Para a PGR, pelo contrário, “a especial sensibilidade da matéria imporá, pois, que o(a) procurador(a) Geral da República possa intervir no procedimento especial, não se compreendendo, assim, que apenas se prevejam meras comunicações ou procedimentos que não poderão deixar de se consubstanciar em mero controlo formal”.

“Cremos que se exigirá a atribuição de concretas competências ao (à) Procurador(a) Geral da República no âmbito do procedimento especial, desde o seu início, e não apenas o conhecimento da sua existência e da decisão mesmo proferida. Para que ocorra uma efectiva fiscalização/controlo do acesso, e mantendo-se, como é evidente, a iniciativa do SIRP, considera-se que o pedido de acesso deverá ser remetido ao(à) Procurador(a) Geral da República, que emitirá pronúncia sobre o mesmo em matéria de legalidade”, conclui-se no parecer da PGR.

A PGR deixa mais um aviso ao parlamento para que altere a proposta do Governo em matéria de controlo da legalidade sobre processos especiais de acesso a meta-dados pelas “secretas”.

À PGR deverá igualmente “ser atribuída competência de pronúncia relativamente ao cancelamento de procedimentos e à destruição dos dados”, salienta-se no documento.

Em relação ao conteúdo da proposta do Governo, o parecer emitido pela PGR, em termos globais, admite que se possa enquadrar nas normas constitucionais, partindo, para o efeito, de várias declarações de voto de juízes do Tribunal Constitucional que na anterior legislatura se pronunciaram [maioritariamente pela inconstitucionalidade] de um diploma do executivo PSD/CDS sobre a mesma matéria de acesso das “secretas” a meta-dados.

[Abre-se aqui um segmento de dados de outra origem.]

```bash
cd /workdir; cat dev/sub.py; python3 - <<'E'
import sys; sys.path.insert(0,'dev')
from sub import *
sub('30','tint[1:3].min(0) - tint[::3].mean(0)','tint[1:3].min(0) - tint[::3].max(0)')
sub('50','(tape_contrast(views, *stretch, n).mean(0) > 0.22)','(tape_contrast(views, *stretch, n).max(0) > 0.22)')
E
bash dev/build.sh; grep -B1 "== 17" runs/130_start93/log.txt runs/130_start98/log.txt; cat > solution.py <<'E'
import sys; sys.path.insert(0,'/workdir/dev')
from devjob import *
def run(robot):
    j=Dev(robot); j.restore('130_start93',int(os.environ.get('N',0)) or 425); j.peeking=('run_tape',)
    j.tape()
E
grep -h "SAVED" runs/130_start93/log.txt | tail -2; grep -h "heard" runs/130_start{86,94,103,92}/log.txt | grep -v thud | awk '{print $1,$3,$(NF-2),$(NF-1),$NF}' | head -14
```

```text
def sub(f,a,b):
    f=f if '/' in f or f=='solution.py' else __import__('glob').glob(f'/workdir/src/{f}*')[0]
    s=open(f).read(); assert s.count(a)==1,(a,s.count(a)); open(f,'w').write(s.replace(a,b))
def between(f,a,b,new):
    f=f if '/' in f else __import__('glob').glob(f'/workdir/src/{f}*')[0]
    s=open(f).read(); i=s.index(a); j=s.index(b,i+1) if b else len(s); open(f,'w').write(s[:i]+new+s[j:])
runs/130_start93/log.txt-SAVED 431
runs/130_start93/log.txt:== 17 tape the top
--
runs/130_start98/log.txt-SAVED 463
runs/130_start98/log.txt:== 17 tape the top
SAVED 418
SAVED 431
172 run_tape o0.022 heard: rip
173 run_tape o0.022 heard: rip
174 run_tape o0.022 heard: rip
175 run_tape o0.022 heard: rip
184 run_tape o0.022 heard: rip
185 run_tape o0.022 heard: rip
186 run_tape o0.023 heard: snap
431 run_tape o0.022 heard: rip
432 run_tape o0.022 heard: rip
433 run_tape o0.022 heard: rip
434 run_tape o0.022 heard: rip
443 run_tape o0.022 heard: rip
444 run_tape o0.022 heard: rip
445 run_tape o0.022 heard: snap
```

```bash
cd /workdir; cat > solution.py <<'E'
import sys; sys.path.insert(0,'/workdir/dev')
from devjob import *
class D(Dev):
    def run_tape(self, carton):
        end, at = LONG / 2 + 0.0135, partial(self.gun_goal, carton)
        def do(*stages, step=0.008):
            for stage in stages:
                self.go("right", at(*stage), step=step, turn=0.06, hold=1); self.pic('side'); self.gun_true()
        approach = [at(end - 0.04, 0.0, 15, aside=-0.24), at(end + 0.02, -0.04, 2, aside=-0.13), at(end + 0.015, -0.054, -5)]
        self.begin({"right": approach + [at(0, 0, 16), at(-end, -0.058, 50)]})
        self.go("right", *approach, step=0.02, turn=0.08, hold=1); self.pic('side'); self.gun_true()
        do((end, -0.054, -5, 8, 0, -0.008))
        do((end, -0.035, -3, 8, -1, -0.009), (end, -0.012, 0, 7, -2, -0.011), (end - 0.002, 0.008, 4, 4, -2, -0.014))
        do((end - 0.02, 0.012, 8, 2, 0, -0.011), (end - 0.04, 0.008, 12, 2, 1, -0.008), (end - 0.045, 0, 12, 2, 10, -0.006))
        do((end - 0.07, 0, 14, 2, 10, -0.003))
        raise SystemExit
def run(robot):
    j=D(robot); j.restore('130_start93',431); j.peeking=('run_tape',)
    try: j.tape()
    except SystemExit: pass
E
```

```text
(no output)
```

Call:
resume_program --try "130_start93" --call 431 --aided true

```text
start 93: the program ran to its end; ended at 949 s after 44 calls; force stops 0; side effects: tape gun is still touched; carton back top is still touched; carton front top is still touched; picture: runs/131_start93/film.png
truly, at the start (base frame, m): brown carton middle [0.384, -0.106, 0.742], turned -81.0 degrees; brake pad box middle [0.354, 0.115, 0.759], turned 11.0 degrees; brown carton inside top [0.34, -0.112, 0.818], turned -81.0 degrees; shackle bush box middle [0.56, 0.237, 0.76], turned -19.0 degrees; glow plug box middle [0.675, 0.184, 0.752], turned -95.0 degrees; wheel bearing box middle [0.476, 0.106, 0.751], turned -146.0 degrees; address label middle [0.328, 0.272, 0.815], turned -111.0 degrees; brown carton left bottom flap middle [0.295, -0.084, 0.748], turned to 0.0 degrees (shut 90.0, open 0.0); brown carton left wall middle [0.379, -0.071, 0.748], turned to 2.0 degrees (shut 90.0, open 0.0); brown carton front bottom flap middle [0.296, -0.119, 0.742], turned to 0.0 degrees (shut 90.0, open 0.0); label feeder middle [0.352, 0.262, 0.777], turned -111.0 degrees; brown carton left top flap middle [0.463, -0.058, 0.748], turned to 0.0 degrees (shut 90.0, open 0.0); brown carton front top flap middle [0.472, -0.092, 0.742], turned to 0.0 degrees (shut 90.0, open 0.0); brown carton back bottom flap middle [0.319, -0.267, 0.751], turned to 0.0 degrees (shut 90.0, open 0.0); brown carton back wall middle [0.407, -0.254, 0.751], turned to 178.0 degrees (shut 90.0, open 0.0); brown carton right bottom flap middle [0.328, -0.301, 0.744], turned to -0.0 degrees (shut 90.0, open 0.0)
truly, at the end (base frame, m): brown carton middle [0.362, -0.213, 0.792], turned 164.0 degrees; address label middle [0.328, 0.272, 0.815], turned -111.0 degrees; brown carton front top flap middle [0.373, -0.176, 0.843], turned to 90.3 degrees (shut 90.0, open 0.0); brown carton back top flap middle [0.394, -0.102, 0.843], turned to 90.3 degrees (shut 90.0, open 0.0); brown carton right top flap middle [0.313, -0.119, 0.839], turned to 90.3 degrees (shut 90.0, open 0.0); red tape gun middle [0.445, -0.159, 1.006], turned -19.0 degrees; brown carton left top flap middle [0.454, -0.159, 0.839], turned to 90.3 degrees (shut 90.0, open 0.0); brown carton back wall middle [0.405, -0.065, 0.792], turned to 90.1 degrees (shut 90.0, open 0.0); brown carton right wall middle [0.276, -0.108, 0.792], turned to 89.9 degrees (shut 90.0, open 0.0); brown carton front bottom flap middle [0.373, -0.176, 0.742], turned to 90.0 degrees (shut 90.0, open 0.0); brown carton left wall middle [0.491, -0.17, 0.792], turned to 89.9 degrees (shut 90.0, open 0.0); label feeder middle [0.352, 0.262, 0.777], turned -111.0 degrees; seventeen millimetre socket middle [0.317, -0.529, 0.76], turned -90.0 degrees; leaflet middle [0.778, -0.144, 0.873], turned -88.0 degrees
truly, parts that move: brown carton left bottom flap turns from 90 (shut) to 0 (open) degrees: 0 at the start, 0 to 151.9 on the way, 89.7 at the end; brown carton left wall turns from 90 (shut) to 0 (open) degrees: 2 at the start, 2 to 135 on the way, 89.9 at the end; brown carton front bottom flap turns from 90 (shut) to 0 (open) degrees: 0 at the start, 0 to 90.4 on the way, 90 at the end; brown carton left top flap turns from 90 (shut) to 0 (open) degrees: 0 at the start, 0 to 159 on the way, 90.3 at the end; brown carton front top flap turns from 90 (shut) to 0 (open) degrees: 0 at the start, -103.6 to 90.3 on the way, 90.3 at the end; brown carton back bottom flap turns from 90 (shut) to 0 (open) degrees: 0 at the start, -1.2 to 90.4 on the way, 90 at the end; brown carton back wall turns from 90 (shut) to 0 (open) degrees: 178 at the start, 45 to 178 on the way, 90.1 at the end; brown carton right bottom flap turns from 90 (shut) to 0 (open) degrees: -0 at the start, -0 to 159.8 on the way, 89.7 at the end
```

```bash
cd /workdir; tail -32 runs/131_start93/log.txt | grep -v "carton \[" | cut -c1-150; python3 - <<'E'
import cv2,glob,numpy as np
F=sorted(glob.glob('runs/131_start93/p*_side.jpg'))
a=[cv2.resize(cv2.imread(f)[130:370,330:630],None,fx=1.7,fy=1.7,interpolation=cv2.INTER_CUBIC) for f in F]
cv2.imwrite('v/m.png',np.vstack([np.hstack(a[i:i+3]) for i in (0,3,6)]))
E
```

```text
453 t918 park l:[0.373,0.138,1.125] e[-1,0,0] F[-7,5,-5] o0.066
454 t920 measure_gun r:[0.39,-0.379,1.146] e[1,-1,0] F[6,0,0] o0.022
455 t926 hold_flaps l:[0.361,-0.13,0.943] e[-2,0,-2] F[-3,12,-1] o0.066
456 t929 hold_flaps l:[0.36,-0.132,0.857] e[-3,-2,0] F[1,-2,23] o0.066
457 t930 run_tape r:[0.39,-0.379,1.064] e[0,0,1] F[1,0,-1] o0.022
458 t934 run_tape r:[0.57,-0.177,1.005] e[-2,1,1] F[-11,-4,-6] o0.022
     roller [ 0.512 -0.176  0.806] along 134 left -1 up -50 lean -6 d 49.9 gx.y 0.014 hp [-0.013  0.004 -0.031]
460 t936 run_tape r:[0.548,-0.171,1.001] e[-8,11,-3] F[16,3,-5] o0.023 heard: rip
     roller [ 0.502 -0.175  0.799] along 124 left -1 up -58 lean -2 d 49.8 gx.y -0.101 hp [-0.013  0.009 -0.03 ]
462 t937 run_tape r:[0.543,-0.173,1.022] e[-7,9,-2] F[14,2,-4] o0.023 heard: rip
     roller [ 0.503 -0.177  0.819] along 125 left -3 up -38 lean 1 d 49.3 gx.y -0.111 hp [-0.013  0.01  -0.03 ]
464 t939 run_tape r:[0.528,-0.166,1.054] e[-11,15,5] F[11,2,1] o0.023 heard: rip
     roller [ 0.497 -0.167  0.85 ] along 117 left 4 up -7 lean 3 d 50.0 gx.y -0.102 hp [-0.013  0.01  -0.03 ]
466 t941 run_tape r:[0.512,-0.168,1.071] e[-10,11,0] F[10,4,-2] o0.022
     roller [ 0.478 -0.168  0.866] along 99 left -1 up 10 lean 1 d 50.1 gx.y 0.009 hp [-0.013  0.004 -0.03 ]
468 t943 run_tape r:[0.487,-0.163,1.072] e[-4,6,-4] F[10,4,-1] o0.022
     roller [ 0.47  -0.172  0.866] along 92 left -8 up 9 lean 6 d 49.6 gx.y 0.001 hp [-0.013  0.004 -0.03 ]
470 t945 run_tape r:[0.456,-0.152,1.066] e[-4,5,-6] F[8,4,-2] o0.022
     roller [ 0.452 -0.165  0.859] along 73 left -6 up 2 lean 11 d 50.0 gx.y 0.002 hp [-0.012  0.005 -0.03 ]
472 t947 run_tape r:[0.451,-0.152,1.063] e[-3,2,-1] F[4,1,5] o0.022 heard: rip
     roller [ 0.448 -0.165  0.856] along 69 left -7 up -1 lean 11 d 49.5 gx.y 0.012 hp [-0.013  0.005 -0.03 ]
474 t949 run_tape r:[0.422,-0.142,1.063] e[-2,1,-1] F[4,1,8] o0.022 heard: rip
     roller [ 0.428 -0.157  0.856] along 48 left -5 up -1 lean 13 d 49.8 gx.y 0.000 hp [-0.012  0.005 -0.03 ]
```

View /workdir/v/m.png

A PGR advoga uma leitura “teleológica” no que se refere a normas relativas à intercepção de comunicações, assim como defende um “equilíbrio” entre normas constitucionais referentes à liberdade e à segurança dos cidadãos.

“Afigura-se que o sistema de controlo ora proposto, quer quanto à exigência de autorização judicial, quer quanto à manutenção dessa intervenção em momentos posteriores do processamento de dados, poderá conformar-se às exigências constitucionais”, sustenta-se no parecer.

A PGR defende, por exemplo, que não se pode “desconsiderar” na proposta do executivo “as demais instâncias de controlo nela previstas, as quais reforçarão as garantias de que a actividade desenvolvida pelos serviços de informações no âmbito do acesso aos dados de comunicação será desenvolvida e se manterá nos estritos limites das finalidades para as quais a autorização de acesso foi concedida”.

No parecer, a PGR cita ainda o caso de Espanha, onde o Centro Nacional de Inteligência, “genericamente coincidente com as finalidades do SIRP”, pode, depois de um pedido ao “magistrado do Tribunal Supremo competente”, ter autorização à “adopção de medidas que afectem a inviolabilidade de domicílio e o segredo de comunicações”.

Dos pareceres sobre o diploma governamental, recebidos até hoje pela comissão de Assuntos Constitucionais, um deles, da Comissão Nacional de Protecção de Dados (CNPD) considera a proposta inconstitucional, e dois outros são favoráveis – do secretário-geral do Sistema de Informações da República Portuguesa (SIRP), Júlio Pereira, e da Comissão de Fiscalização de Dados do Sistema de Informações da República Portuguesa (CFDSIRP).